Perspectiva estadística y prevención de epicondilitis
En jugadores de club de más de 30 años, la incidencia de epicondilitis se mueve entre el 10 y el 15 % anual, según estudios de medicina deportiva, y la mayoría no está dispuesta a dejar de competir varias semanas. De ahí que muchos terminen buscando dónde comprar cordajes de tenis para evitar epicondilitis como si fuera una receta milagrosa. La realidad es más matizada: un cordaje apropiado reduce picos de carga y vibración, lo que baja el riesgo y acelera la recuperación, pero solo si va acompañado de variaciones en volumen de juego, trabajo de fuerza y ajustes en el tamaño de grip. Aun así, los programas de prevención que combinan cambios de cordaje con rutinas simples de antebrazo han mostrado reducciones de hasta un 40 % en recaídas, lo cual es un número demasiado grande como para ignorarlo.
Mercado y economía del cordaje “saludable”
Desde el punto de vista económico, la tendencia es clara: mientras el mercado global de tenis crece en torno al 4–5 % anual, el segmento de cordajes “comfort” y orientados a la salud de la articulación lo hace a ritmos cercanos al 8–10 %, según reportes de la industria. Esto representa una oportunidad tanto para marcas como para tiendas especializadas, que ya no solo venden bobinas sino servicios de asesoría personalizada. Un jugador que pasa por una lesión y descubre un setup que le permite seguir en pista sin dolor suele ser más leal y está dispuesto a pagar algo más por un encordado bien pensado.
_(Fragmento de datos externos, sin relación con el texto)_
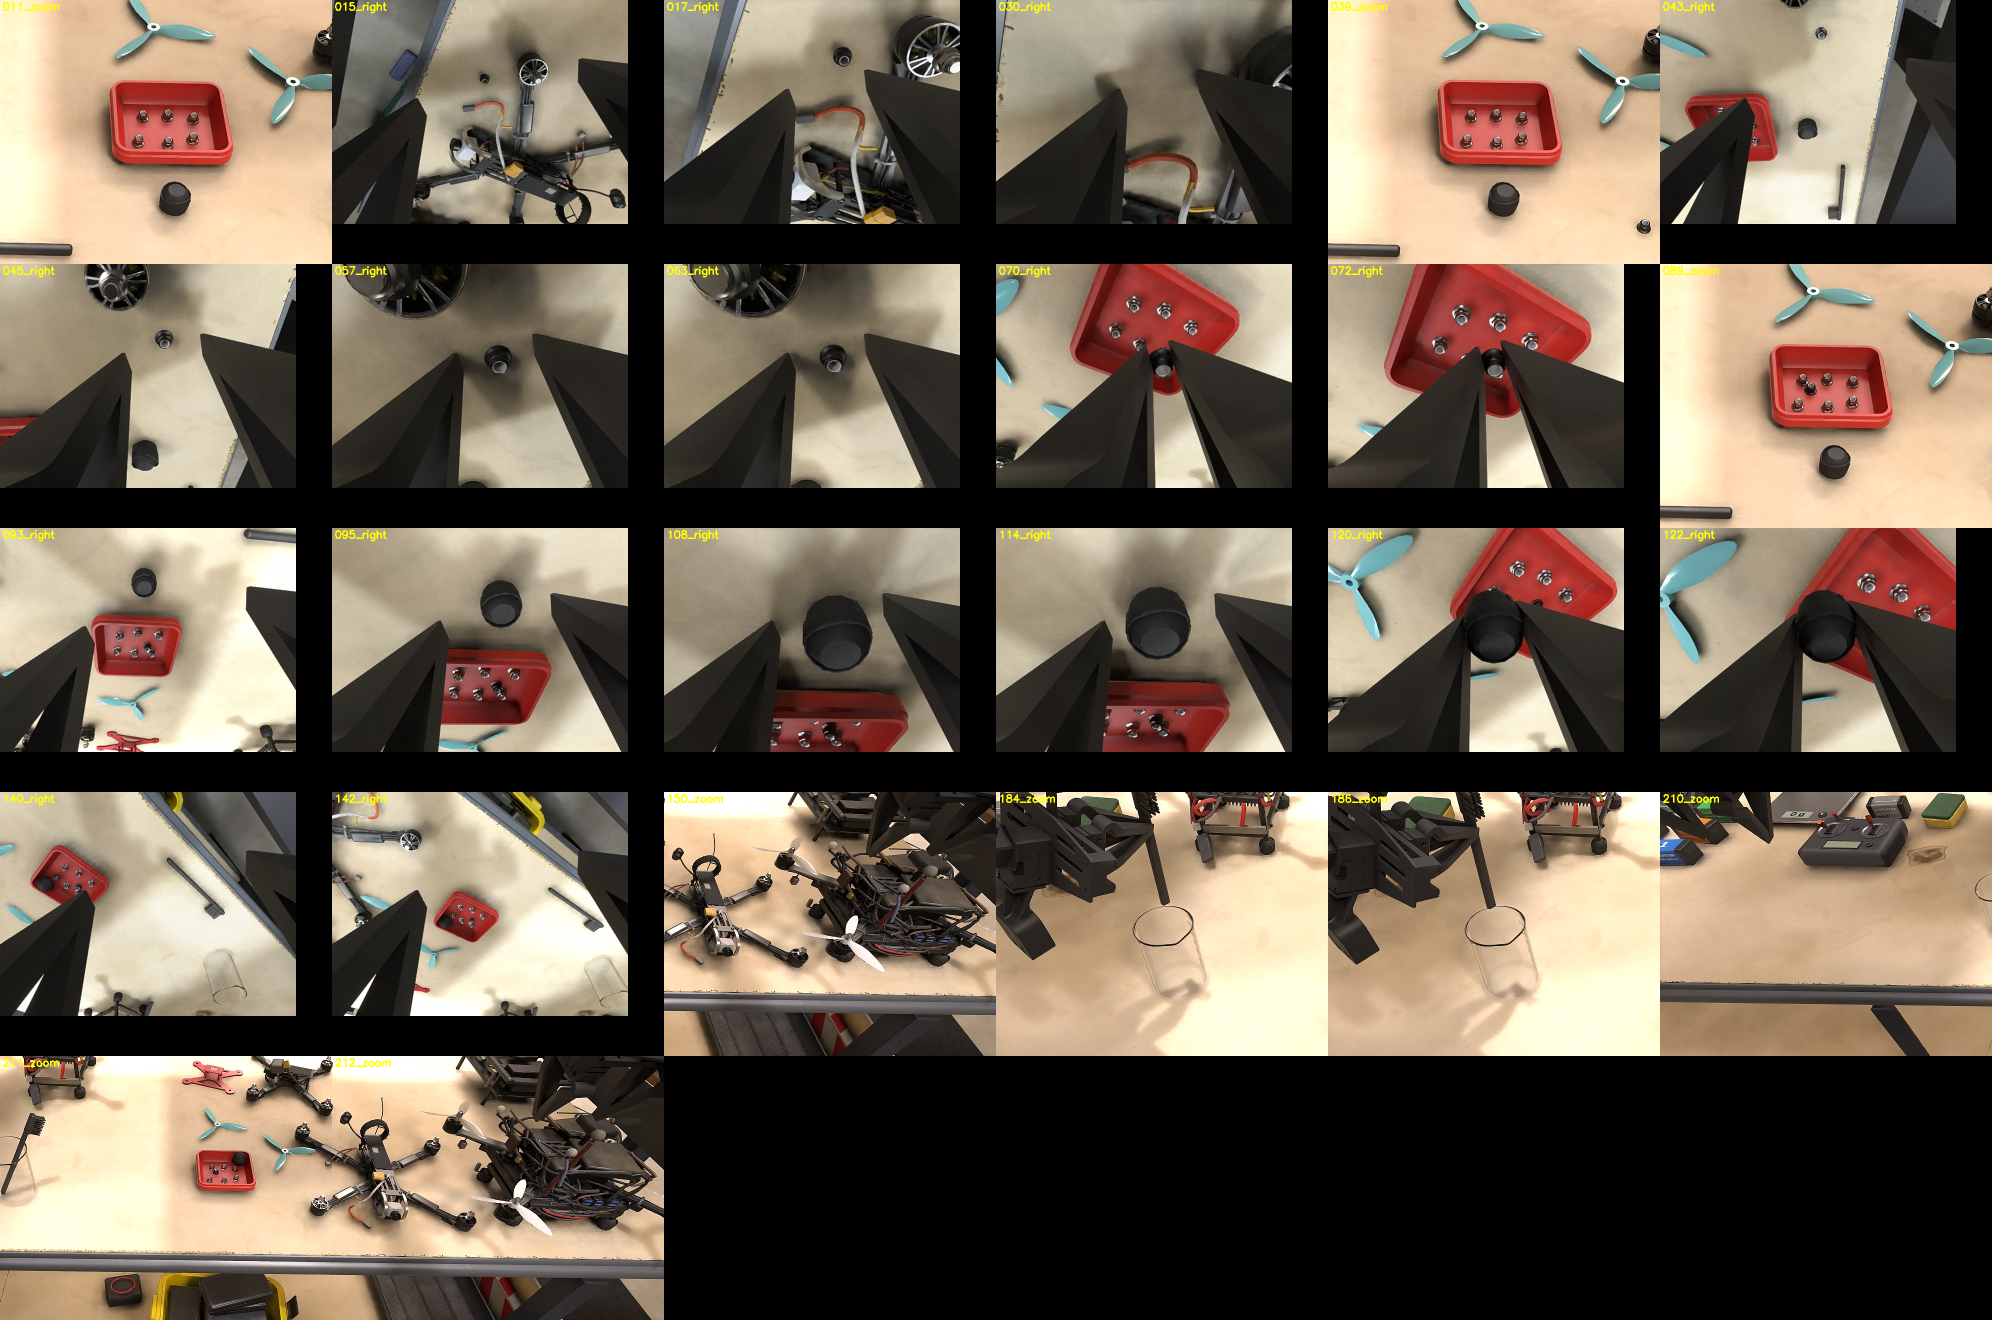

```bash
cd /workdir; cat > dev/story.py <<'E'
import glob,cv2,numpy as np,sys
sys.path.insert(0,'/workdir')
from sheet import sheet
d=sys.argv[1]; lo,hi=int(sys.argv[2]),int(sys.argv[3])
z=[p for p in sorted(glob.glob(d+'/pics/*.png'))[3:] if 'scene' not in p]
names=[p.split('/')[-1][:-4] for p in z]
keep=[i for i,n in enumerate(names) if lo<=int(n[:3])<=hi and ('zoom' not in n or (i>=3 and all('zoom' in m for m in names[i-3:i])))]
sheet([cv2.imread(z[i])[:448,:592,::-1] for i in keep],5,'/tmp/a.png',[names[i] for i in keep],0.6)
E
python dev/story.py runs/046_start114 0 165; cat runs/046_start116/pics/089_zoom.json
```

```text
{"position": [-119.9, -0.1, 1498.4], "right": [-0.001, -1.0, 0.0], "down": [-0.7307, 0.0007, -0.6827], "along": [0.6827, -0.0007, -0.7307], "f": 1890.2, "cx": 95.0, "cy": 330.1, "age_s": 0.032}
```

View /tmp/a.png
A medio plazo, esa fidelidad pesa más que vender poliéster duro y barato que obliga al cliente a parar tres meses al año por molestias recurrentes.
Impacto en la industria: hacia el “fitting” integral
La industria del tenis empieza a moverse hacia un modelo parecido al del ciclismo, donde el “bike fitting” es casi obligatorio. Cada vez se habla más de un “racket & string fitting” que tenga en cuenta historial de lesiones, tipo de golpe y carga semanal de juego. Los cordajes de tenis para evitar lesiones de muñeca dejan de ser un nicho para seniors y se convierten en un estándar para juniors que entrenan muchas horas con golpes muy liftados. En paralelo, las marcas invierten en polímeros más elásticos y en sensores que miden vibración real en pista, no solo en laboratorio. El horizonte razonable para los próximos cinco años es ver configuraciones recomendadas no solo por nivel de juego, sino por perfil articular: un paso lógico en un deporte donde cada vez se pegan más fuerte, durante más tiempo y a edades más variadas.